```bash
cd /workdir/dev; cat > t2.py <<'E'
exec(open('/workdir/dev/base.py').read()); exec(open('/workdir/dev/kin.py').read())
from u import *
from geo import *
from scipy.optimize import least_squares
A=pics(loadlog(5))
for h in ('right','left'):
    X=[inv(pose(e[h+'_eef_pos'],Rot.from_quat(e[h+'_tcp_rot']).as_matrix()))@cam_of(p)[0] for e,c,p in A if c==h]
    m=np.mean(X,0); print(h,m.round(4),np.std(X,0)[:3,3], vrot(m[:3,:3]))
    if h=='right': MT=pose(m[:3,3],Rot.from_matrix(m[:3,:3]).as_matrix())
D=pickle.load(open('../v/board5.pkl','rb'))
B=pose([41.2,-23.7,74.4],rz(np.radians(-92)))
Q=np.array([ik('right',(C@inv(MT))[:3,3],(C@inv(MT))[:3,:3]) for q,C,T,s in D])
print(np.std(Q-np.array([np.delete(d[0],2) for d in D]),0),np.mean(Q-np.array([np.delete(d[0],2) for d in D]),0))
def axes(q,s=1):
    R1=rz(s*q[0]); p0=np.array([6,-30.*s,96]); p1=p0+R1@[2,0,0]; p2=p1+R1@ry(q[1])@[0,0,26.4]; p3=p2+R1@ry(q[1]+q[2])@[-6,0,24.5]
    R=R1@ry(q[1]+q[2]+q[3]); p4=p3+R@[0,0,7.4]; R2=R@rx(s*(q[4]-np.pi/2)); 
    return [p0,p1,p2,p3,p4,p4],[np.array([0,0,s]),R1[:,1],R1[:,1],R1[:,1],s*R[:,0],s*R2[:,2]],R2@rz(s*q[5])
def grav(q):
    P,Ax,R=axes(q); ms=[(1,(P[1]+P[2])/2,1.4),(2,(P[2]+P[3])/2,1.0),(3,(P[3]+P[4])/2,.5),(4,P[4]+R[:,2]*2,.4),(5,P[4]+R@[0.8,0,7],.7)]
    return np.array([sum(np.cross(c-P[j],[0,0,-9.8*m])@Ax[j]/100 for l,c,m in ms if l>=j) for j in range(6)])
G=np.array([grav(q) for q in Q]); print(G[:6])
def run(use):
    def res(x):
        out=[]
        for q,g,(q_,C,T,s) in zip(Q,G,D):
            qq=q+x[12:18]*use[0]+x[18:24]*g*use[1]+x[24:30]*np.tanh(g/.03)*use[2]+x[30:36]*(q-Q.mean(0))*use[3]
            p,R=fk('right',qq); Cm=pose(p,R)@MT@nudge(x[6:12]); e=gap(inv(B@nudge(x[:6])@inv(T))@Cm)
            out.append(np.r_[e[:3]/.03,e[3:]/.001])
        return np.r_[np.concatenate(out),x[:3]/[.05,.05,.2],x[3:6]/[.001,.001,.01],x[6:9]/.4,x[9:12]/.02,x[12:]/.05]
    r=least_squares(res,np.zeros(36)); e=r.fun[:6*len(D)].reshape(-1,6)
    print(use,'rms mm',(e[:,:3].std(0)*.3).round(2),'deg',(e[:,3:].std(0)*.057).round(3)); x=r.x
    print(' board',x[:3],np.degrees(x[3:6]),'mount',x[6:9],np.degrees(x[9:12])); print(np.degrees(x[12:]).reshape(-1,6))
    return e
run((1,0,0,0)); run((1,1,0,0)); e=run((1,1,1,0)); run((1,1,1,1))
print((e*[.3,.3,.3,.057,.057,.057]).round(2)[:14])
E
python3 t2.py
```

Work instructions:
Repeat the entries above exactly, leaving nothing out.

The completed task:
```bash
cd /workdir/dev; cat > t2.py <<'E'
exec(open('/workdir/dev/base.py').read()); exec(open('/workdir/dev/kin.py').read())
from u import *
from geo import *
from scipy.optimize import least_squares
A=pics(loadlog(5))
for h in ('right','left'):
    X=[inv(pose(e[h+'_eef_pos'],Rot.from_quat(e[h+'_tcp_rot']).as_matrix()))@cam_of(p)[0] for e,c,p in A if c==h]
    m=np.mean(X,0); print(h,m.round(4),np.std(X,0)[:3,3], vrot(m[:3,:3]))
    if h=='right': MT=pose(m[:3,3],Rot.from_matrix(m[:3,:3]).as_matrix())
D=pickle.load(open('../v/board5.pkl','rb'))
B=pose([41.2,-23.7,74.4],rz(np.radians(-92)))
Q=np.array([ik('right',(C@inv(MT))[:3,3],(C@inv(MT))[:3,:3]) for q,C,T,s in D])
print(np.std(Q-np.array([np.delete(d[0],2) for d in D]),0),np.mean(Q-np.array([np.delete(d[0],2) for d in D]),0))
def axes(q,s=1):
    R1=rz(s*q[0]); p0=np.array([6,-30.*s,96]); p1=p0+R1@[2,0,0]; p2=p1+R1@ry(q[1])@[0,0,26.4]; p3=p2+R1@ry(q[1]+q[2])@[-6,0,24.5]
    R=R1@ry(q[1]+q[2]+q[3]); p4=p3+R@[0,0,7.4]; R2=R@rx(s*(q[4]-np.pi/2)); 
    return [p0,p1,p2,p3,p4,p4],[np.array([0,0,s]),R1[:,1],R1[:,1],R1[:,1],s*R[:,0],s*R2[:,2]],R2@rz(s*q[5])
def grav(q):
    P,Ax,R=axes(q); ms=[(1,(P[1]+P[2])/2,1.4),(2,(P[2]+P[3])/2,1.0),(3,(P[3]+P[4])/2,.5),(4,P[4]+R[:,2]*2,.4),(5,P[4]+R@[0.8,0,7],.7)]
    return np.array([sum(np.cross(c-P[j],[0,0,-9.8*m])@Ax[j]/100 for l,c,m in ms if l>=j) for j in range(6)])
G=np.array([grav(q) for q in Q]); print(G[:6])
def run(use):
    def res(x):
        out=[]
        for q,g,(q_,C,T,s) in zip(Q,G,D):
            qq=q+x[12:18]*use[0]+x[18:24]*g*use[1]+x[24:30]*np.tanh(g/.03)*use[2]+x[30:36]*(q-Q.mean(0))*use[3]
            p,R=fk('right',qq); Cm=pose(p,R)@MT@nudge(x[6:12]); e=gap(inv(B@nudge(x[:6])@inv(T))@Cm)
            out.append(np.r_[e[:3]/.03,e[3:]/.001])
        return np.r_[np.concatenate(out),x[:3]/[.05,.05,.2],x[3:6]/[.001,.001,.01],x[6:9]/.4,x[9:12]/.02,x[12:]/.05]
    r=least_squares(res,np.zeros(36)); e=r.fun[:6*len(D)].reshape(-1,6)
    print(use,'rms mm',(e[:,:3].std(0)*.3).round(2),'deg',(e[:,3:].std(0)*.057).round(3)); x=r.x
    print(' board',x[:3],np.degrees(x[3:6]),'mount',x[6:9],np.degrees(x[9:12])); print(np.degrees(x[12:]).reshape(-1,6))
    return e
run((1,0,0,0)); run((1,1,0,0)); e=run((1,1,1,0)); run((1,1,1,1))
print((e*[.3,.3,.3,.057,.057,.057]).round(2)[:14])
E
python3 t2.py
```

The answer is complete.